The SAFAIDS report compiled from data gathered in Mozambique and Namibia highlights several traditional and cultural practices that have been identified as increasing the vulnerability of women to both gender-based violence, HIV and other sexually transmitted infections.
Chief among practices that negatively affect women is men’s abuse of power, men’s dominance over women and women’s subordinate positions.
Polygamy (whether formal or informal) and the acceptance of male promiscuity as “manly” also have far reaching effects on the women’s vulnerability.
The report also identifies issues of multiple, concurrent partnerships; widow inheritance and “widow cleansing” and the desire for children at all costs as leading women and men to engage in unprotected sex, even when their partner is known to be HIV positive.
The culture of silence which makes it taboo for men and women, parents and children and husbands and wives to speak about sex; and the reluctance by men to use condoms, and women’s failure to control condom (and other birth control) use, especially in marriage, were also cited as key to weakening women’s capacity to protect themselves against HIV and Aids.
Realising the complex challenges facing African societies, especially women, SAFAIDS carried out several other studies that resulted in the publication of the recently unveiled Changing the river’s flow series casebook, comprising stories from six Zimbabwe communities on the best practices that help mitigate the HIV crisis through a cultural and gender perspective.
“While it is universally understood and accepted that traditional and cultural ideologies and practices that promote male dominance and the marginalisation of women are key drivers of the epidemic in Africa, not much is known about how to effectively address these practices in a way that will increase gender equality and reduce vulnerability to HIV for African women,” writes SAFAIDS.
The organisation, established in 1994 as a regional non-profit making organisation with a mission to promote effective and ethical development responses to the epidemic and its impact through HIV and Aids, further argues that traditional and cultural power relations are so deeply embedded in the African society that “even the most well intentioned laws and policies cannot reach them”.
Consequently and despite the availability of information on Aids people have generally not changed the way they behave.
However, strict adherence to culture, which influences attitudes and behaviours, has become an obvious death trap for African societies.
And as one author, James Baldwin, puts it, because “people who shut their eyes to reality only invite their destruction,” it has become critical for African societies to wake up to the serious reality of the devastating effects of HIV and Aids.
 In Zimbabwe, which hopes to bring down the rate of HIV and Aids infection from 15,6 percent to 10 percent in the shortest possible time, the disease is still having a destructive effect on a nation that has economically been in intensive care for over a decade.
According to the international charity organisation, Avert, one in seven adults are living with HIV and an estimated 565 adults and children are infected every day (roughly one person every three minutes).

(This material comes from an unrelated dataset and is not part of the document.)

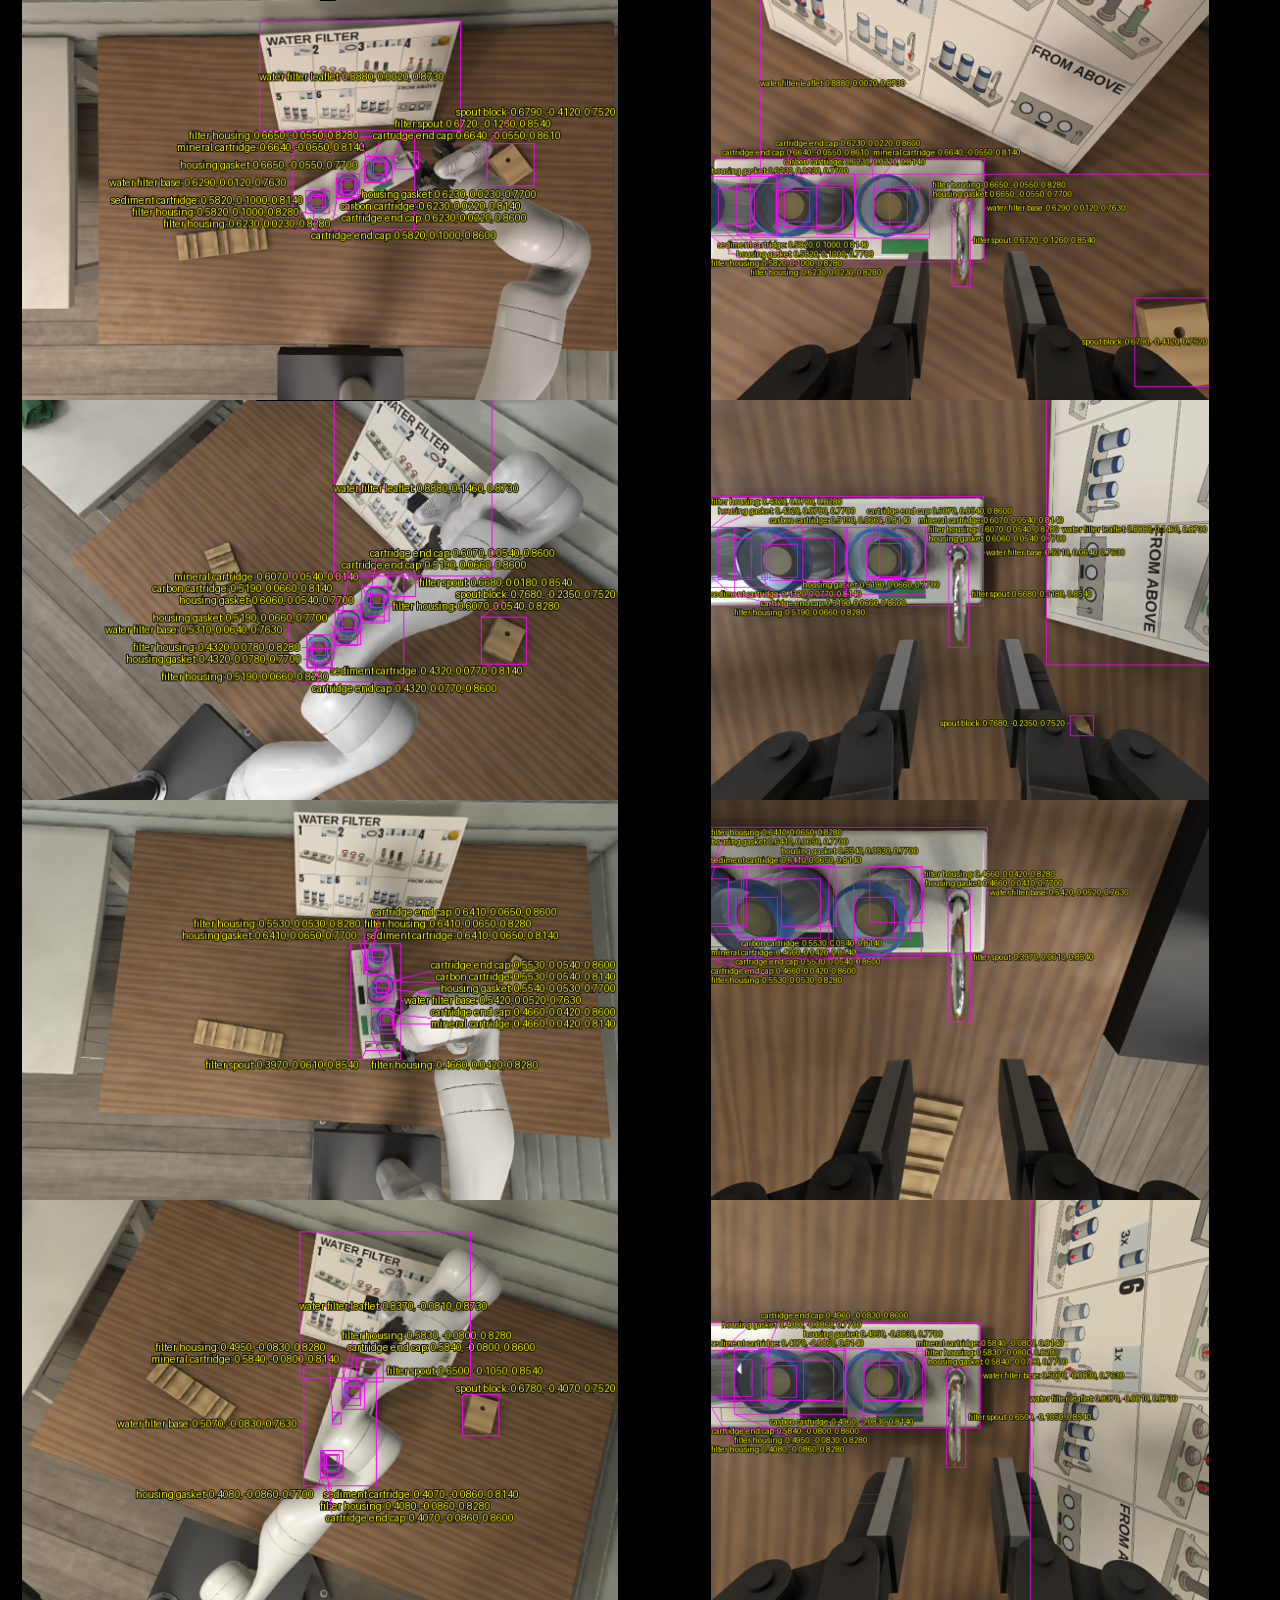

The organisation further states that in sub-Saharan Africa, people with HIV-related diseases occupy more than half of all hospital beds.
“Two-thirds of all people living with HIV are found in sub-Saharan Africa, although this region contains little more than 10 percent of the world’s population. Through its impact on the labour force, households and enterprises, Aids has played a more significant role in the reversal of human development than any other single factor,” writes Avert.